A tf_registration object. Access components with tf_aligned(), tf_inv_warps(), tf_template().

Details

For a lower-level interface that returns only warping functions (without performing alignment), see tf_estimate_warps().

Important method-specific arguments (passed via ...)

For method = "srvf":

lambda

non-negative number: penalty controlling the flexibility of warpings (default is 0 for unrestricted warps).

penalty_method

cost function used to penalize warping functions. Defaults to "roughness" (norm of their second derivative), "geodesic" uses the geodesic distance to the identity and "norm" uses Euclidean distance to the identity.

For method = "cc":

nbasis

integer: number of B-spline basis functions for the monotone warp basis (default 6L, minimum 2).

lambda

non-negative number: roughness penalty for the warp basis (default 0 for unpenalized warping).

crit

registration criterion. Defaults to 2 for the first-eigenfunction variance criterion; alternative is 1 for integrated squared error.

conv

non-negative convergence tolerance for the inner optimizer. Default is 1e-4.

iterlim

maximum number of inner optimization iterations per curve. Default is 20L.

For method = "affine":

type

character: "shift" (translation only), "scale" (scaling only), or "shift_scale" (both). Default is "shift".

shift_range

numeric(2): bounds for shift parameter. Default is c(-range/2, range/2) where range is the domain width. Larger bounds allow greater shifts but may result in more NA values.

scale_range

numeric(2): bounds for scale parameter. Default is c(0.5, 2).
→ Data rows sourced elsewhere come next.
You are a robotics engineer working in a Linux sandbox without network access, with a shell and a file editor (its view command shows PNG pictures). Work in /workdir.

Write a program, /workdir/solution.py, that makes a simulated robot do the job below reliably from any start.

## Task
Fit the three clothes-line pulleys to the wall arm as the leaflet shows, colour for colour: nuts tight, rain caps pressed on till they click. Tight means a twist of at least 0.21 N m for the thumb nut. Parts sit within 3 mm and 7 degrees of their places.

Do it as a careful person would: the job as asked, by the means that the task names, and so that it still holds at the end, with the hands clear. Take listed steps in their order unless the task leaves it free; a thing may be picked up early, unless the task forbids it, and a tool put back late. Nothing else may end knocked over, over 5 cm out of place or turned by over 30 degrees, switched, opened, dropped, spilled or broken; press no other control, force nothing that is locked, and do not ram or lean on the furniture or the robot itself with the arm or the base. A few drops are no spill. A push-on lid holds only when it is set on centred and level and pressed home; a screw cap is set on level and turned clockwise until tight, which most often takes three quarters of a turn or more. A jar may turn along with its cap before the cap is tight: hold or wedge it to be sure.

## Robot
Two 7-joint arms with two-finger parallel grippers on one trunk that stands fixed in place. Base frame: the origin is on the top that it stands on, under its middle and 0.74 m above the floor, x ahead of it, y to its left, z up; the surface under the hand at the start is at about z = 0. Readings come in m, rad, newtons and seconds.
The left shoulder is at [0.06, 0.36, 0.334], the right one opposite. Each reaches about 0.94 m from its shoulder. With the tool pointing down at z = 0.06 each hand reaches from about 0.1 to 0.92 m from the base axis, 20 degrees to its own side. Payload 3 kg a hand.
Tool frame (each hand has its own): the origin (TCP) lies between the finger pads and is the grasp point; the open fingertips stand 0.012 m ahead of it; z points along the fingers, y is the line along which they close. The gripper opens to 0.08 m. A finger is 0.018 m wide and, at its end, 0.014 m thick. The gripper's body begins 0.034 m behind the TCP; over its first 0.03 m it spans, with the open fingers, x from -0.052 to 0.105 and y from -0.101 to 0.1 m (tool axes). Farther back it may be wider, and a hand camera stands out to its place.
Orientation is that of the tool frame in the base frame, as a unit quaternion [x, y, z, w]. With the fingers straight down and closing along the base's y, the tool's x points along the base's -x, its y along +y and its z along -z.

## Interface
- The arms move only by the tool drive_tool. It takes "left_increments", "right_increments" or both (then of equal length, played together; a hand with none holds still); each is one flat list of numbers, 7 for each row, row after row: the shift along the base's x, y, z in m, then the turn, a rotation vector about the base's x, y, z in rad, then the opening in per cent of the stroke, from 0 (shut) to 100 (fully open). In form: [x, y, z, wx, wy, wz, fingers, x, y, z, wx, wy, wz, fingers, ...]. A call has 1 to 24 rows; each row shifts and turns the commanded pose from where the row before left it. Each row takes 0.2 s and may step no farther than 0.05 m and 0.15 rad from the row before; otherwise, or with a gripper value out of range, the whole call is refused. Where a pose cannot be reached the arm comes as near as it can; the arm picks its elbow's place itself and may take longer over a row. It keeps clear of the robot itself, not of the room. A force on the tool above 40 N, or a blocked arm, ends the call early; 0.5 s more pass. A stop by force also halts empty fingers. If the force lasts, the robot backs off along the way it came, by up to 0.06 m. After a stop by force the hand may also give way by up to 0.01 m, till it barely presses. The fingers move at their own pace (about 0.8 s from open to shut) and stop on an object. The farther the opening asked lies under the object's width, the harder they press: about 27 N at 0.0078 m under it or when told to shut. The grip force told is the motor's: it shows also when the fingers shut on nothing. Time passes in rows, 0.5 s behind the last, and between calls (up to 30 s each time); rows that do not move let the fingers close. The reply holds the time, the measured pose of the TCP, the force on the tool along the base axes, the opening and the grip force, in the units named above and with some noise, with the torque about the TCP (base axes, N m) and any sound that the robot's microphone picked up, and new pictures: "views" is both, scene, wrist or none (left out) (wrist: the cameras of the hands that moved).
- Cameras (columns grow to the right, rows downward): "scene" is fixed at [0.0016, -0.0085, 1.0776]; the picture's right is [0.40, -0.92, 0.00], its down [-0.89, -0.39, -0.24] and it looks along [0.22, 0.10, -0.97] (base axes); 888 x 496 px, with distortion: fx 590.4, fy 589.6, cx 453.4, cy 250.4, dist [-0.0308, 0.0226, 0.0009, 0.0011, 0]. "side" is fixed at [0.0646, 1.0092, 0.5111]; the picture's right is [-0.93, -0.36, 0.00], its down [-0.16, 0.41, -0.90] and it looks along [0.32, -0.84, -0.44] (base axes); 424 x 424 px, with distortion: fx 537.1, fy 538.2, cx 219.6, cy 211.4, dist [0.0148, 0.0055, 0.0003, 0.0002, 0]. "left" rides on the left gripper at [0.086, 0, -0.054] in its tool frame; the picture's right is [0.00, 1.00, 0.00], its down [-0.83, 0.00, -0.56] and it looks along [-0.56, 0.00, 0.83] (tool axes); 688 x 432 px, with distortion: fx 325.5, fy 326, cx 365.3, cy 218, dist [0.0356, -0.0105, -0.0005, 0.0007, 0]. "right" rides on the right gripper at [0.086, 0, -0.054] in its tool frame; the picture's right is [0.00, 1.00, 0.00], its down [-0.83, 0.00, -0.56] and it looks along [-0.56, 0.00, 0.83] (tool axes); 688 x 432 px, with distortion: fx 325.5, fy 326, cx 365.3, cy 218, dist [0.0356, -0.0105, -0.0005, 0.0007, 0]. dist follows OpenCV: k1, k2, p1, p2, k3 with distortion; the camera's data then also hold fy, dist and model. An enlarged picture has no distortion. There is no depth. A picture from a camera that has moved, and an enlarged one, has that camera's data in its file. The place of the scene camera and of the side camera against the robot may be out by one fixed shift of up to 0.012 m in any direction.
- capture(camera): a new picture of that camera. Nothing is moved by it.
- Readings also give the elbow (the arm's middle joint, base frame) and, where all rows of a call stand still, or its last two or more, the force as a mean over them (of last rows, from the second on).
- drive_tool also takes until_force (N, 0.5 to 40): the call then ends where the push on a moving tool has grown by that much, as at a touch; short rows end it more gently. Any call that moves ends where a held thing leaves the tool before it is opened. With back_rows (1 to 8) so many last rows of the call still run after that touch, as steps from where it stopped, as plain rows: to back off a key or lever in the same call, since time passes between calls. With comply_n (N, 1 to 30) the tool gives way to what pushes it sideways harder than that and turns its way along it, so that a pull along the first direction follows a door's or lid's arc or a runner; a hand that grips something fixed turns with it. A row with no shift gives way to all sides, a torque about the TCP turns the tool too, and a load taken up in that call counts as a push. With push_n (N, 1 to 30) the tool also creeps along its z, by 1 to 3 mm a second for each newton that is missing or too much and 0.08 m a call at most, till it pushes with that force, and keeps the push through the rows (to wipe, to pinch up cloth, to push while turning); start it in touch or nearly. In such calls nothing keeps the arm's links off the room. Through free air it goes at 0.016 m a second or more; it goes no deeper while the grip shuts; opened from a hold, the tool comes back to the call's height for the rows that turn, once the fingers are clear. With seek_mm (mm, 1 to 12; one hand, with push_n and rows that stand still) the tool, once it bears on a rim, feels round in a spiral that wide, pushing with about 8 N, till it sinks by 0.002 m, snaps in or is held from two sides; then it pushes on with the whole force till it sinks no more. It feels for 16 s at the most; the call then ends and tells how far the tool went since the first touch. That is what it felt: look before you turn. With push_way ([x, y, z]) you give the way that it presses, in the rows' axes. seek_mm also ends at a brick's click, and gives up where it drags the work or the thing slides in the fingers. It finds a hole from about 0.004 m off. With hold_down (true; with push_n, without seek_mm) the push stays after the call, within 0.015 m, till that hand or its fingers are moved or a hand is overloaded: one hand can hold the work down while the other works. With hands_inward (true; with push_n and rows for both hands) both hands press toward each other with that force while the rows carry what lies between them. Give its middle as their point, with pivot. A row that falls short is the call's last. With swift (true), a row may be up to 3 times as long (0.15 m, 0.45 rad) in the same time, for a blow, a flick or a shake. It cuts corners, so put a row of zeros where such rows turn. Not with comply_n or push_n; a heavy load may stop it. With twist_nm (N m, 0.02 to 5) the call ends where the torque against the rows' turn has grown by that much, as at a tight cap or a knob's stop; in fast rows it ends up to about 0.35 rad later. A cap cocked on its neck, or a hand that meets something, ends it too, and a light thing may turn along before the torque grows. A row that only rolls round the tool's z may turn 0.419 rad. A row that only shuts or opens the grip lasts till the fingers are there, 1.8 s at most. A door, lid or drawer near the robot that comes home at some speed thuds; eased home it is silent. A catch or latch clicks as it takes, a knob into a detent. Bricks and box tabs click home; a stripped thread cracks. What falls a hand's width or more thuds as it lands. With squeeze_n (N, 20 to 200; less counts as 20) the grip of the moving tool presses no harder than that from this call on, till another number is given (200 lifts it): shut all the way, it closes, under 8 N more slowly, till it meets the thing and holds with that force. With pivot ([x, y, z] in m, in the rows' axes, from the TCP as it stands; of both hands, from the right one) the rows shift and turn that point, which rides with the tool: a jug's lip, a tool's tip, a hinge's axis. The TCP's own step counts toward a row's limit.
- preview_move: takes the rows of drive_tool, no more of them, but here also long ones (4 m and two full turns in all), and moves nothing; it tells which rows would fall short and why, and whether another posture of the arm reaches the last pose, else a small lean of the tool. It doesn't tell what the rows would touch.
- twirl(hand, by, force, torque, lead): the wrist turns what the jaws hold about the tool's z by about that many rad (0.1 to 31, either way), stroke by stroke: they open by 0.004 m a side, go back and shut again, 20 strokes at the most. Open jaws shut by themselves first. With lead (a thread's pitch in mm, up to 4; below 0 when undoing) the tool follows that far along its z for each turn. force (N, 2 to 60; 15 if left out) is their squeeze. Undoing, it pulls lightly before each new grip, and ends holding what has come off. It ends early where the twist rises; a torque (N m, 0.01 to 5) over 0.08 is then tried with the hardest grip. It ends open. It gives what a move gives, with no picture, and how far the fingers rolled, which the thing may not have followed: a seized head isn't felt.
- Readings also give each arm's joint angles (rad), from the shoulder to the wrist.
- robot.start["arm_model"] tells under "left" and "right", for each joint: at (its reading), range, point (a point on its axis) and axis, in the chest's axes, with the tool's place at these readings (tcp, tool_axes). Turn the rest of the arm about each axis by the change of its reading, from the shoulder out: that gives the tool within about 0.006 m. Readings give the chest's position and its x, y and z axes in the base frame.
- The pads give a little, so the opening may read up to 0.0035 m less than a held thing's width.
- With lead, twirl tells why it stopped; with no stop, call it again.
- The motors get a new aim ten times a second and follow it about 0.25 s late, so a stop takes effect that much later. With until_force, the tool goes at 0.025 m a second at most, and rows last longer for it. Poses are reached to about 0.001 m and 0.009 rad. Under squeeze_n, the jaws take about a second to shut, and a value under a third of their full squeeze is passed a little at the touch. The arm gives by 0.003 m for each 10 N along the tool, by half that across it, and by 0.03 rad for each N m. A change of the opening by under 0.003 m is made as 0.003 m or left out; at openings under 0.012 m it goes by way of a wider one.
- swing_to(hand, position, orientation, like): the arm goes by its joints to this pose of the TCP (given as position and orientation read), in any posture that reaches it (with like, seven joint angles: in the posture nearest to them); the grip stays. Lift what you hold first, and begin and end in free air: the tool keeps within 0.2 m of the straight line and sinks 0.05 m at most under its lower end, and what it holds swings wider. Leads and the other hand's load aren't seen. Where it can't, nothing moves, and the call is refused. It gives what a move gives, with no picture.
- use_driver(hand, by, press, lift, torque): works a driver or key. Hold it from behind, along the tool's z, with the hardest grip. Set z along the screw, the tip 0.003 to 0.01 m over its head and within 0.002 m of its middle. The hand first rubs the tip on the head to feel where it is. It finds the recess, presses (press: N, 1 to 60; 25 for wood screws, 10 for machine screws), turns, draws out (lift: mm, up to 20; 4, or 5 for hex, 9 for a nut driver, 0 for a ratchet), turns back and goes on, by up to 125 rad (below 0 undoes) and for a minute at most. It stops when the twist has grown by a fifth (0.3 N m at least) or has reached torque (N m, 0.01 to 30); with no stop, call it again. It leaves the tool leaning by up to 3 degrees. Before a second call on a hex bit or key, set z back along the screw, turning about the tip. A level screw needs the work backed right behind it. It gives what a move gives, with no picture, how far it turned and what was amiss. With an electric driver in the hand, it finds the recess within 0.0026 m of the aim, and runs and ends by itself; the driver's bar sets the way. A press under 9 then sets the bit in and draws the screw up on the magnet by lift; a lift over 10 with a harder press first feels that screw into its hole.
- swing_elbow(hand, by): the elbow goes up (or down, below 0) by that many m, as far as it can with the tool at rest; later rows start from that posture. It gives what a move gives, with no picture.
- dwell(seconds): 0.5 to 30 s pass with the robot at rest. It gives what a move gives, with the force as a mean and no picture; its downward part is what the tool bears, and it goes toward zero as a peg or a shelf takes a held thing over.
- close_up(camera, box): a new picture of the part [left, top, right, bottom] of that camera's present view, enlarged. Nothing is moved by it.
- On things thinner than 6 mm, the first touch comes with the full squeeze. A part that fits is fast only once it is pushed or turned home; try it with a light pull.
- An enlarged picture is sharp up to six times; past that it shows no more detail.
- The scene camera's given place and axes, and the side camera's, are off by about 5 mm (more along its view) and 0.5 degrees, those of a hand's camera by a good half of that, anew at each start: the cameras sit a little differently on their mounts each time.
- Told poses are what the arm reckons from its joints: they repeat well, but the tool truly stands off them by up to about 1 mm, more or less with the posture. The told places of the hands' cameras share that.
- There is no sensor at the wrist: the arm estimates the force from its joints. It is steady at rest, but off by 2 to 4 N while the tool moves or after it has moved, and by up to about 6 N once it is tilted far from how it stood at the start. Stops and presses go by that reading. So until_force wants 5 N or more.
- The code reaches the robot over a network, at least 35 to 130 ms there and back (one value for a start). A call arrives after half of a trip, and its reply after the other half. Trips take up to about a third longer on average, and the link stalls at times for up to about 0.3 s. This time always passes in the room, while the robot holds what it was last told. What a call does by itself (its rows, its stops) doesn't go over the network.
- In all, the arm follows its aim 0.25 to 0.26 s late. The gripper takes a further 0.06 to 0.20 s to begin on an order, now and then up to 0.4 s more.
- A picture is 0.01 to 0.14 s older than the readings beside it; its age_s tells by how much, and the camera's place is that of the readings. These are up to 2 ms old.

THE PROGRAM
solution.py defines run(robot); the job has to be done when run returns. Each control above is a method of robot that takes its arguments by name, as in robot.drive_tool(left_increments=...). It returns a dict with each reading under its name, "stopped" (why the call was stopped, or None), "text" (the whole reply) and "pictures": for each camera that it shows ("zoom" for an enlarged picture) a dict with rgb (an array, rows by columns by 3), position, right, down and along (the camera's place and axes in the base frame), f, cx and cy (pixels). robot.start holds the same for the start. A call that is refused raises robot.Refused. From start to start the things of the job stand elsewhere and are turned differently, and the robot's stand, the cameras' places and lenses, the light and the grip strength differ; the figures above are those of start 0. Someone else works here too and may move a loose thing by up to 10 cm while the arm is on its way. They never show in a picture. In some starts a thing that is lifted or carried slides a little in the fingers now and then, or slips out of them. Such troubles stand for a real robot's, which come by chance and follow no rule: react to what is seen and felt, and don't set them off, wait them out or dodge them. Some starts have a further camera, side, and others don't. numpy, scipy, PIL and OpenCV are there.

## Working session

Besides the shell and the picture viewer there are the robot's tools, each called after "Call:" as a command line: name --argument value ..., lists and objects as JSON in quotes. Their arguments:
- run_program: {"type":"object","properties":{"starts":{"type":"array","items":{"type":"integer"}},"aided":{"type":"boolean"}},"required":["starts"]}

Must have lower > 0.

For method = "landmark":

landmarks

(required) numeric matrix of landmark positions with one row per function and one column per landmark. Use tf_landmarks_extrema() to find peaks/valleys automatically.

template_landmarks

numeric vector of target landmark positions. Default is column-wise mean of landmarks.

References

Ramsay JO, Hooker G, Graves S (2009). Functional Data Analysis with R and MATLAB. Springer, New York. doi:10.1007/978-0-387-98185-7 .

Srivastava A, Wu W, Kurtek S, Klassen E, Marron JS (2011). "Registration of Functional Data Using Fisher-Rao Metric." arXiv:1103.3817.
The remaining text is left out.